Seorang pembantu presiden Korea Selatan menolak hal ini, dengan mengatakan bahwa Korsel telah "mengamati transaksi militer yang terjadi selama beberapa bulan sebelum pertemuan puncak" antara Kim dan Putin.

Pada Rabu (20/9), juru bicara Kremlin Dmitry Peskov mengatakan, Rusia ingin memperluas hubungan dengan Korea Utara di semua bidang yang memungkinkan.

3 dari 3 halaman

Korsel Minta Rusia Tinggalkan Potensi Kesepakatan Senjata dengan Korut

Pada Selasa (19/9), wakil menteri luar negeri Korea Selatan, Chang Ho-jin, memanggil duta besar Rusia untuk mendesak Moskow agar meninggalkan segala potensi kesepakatan senjata dengan Korea Utara, dan memperingatkan “konsekuensi yang jelas”.

Ajudan presiden Korea Selatan mengatakan diskusi sedang dilakukan dengan Amerika Serikat dan negara-negara lain untuk menjatuhkan sanksi lebih lanjut terhadap Rusia dan Korea Utara.

Pada hari Kamis, Kementerian Luar Negeri Korea Selatan mengatakan bahwa negara tersebut menjatuhkan sanksi baru terhadap 10 individu dan dua entitas sehubungan dengan program nuklir Korea Utara dan perdagangan senjata dengan tiga negara, termasuk Rusia.

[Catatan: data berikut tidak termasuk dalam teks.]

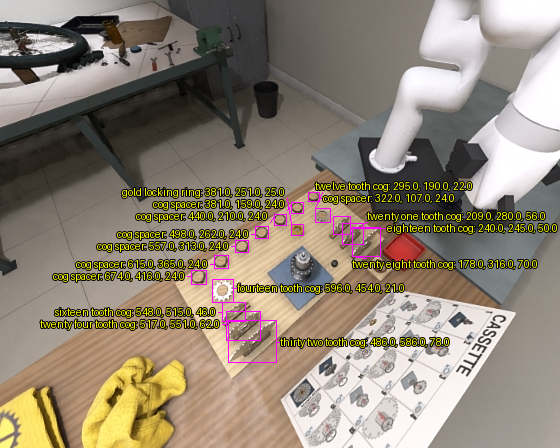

Menteri Pertahanan Korea Utara dan kepala staf militernya termasuk di antara orang-orang yang menghadapi sanksi baru, kata kementerian itu dalam sebuah pernyataan.

Sanksi tersebut merupakan respons terhadap aktivitas ilegal Korea Utara yang mengancam komunitas global, serta perdamaian dan stabilitas di semenanjung Korea, kata kementerian tersebut.